I heard this point made another way: since any operations wowuld not begin to produce for 7 years, movement on this now would not affect the price right now. This is utterly true. But this ban has been in place for 25 years. If someone had the foresight to remove the ban 8 years ago, we would see enough oil on the market to significantly reduce the jitters about having almost no spare production capacity on a global scale right now - which send oil flying up with even the slightest hint of geopolitical tension, something we have right now like a skunk has stink.

Bit where were oil prices 8 years ago? Dirt-cheap. I filled up for as little as 89 cents per gallon in Carson City, 94 cents per gallon in Reno. The American public evidently has an almost infinite capacity for short-sighted thinking, or such statements would be laughed out of the public arena.

Da Vinci

I'll probably end up seeing The Da Vinci Code today, because my roommate and our group will probably want to see it.
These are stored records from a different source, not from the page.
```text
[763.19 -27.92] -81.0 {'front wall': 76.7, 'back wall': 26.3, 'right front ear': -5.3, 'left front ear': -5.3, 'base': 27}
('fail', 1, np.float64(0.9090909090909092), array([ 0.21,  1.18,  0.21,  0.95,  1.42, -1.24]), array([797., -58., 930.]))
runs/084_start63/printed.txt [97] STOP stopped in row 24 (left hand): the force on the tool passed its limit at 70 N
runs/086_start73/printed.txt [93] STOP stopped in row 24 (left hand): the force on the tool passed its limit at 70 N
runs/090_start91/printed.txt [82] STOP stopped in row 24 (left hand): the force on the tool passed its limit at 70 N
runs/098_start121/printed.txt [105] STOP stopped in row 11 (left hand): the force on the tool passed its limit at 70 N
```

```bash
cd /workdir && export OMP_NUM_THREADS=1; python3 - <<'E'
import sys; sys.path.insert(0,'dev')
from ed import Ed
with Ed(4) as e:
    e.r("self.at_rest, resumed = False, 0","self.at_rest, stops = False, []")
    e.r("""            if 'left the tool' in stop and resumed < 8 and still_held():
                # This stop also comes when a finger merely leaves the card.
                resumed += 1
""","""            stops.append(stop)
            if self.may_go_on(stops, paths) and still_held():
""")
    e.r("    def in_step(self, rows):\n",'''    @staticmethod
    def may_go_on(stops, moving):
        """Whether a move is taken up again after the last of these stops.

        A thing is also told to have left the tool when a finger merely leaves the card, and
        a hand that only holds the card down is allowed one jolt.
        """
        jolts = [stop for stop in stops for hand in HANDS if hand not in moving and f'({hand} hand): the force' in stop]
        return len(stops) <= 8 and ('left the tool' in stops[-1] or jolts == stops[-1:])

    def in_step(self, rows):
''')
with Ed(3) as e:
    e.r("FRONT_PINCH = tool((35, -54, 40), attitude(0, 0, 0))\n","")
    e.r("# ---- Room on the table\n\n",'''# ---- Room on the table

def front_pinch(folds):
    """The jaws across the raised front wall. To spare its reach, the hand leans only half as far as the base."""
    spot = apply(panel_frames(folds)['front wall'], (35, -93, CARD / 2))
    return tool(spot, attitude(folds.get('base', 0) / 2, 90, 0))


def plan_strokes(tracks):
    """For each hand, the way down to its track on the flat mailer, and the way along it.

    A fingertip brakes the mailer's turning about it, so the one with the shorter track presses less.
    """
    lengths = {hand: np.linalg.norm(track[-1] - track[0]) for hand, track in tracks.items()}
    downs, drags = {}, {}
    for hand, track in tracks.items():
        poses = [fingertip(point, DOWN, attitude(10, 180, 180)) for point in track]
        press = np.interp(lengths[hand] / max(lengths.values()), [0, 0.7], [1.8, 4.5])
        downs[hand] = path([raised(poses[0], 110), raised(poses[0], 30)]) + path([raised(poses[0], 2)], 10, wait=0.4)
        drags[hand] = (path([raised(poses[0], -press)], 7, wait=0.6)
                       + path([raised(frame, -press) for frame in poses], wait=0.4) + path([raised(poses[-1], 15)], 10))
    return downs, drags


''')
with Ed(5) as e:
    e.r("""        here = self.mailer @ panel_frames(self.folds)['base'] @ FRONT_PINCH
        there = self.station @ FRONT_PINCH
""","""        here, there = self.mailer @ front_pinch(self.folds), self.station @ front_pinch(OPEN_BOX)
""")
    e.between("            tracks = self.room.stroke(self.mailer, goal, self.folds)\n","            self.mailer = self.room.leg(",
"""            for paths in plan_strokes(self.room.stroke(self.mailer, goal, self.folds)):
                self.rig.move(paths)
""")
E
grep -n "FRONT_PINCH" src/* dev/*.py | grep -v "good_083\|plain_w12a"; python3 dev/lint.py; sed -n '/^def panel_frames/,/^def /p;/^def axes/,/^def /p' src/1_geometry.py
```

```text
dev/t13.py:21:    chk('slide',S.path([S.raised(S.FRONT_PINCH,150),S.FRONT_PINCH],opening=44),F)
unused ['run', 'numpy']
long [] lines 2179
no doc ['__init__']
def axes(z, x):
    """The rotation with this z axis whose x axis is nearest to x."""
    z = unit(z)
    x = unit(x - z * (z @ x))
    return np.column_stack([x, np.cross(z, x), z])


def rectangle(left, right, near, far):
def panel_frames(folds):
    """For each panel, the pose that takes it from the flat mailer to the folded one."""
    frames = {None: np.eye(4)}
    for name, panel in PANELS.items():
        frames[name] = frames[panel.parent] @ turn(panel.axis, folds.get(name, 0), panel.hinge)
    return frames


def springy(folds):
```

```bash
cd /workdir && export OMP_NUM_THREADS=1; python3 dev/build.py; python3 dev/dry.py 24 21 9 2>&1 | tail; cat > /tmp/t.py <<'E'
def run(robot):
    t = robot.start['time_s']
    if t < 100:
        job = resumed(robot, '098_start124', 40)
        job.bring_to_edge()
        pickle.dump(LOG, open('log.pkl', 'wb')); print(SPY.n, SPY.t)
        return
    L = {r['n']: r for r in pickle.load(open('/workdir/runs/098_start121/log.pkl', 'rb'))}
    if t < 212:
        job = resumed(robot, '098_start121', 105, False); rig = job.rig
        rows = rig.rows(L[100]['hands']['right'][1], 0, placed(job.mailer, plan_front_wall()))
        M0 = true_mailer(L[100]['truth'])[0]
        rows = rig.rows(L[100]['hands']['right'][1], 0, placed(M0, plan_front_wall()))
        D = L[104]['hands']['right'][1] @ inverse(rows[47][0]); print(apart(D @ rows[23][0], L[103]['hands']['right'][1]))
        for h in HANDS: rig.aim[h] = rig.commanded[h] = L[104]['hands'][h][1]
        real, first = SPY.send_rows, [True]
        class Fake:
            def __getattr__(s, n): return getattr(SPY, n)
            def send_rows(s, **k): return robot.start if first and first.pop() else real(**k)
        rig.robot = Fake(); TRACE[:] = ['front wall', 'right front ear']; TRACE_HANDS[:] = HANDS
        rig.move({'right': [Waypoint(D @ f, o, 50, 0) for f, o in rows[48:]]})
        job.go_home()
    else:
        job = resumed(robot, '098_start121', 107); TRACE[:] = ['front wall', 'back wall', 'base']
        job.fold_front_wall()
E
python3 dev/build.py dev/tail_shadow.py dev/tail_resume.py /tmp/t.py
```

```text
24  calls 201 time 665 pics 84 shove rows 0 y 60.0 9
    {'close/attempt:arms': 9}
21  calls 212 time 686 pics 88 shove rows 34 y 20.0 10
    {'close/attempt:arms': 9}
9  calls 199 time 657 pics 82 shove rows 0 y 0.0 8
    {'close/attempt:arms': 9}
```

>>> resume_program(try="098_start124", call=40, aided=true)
I think it looks like a rather uninteresting movie (and I think Over the Hedge looks wonderful), but am willing to go along with them because that's the kind of wonderful chap I am... not to mention that anything that could bring up the topic of just who Jesus was is probably worth participating in.

And I wanted to say that I was happy to see C.S. Lewis quoted on a generally very secular libertarian commentary site, here.

I believe "opportunity" is the key word here.

Thursday, May 18, 2006

The Pay Gap

Women earn 75 cents on the dollar compared to men, right? This pay gap is concrete proof of gender discrimination, right?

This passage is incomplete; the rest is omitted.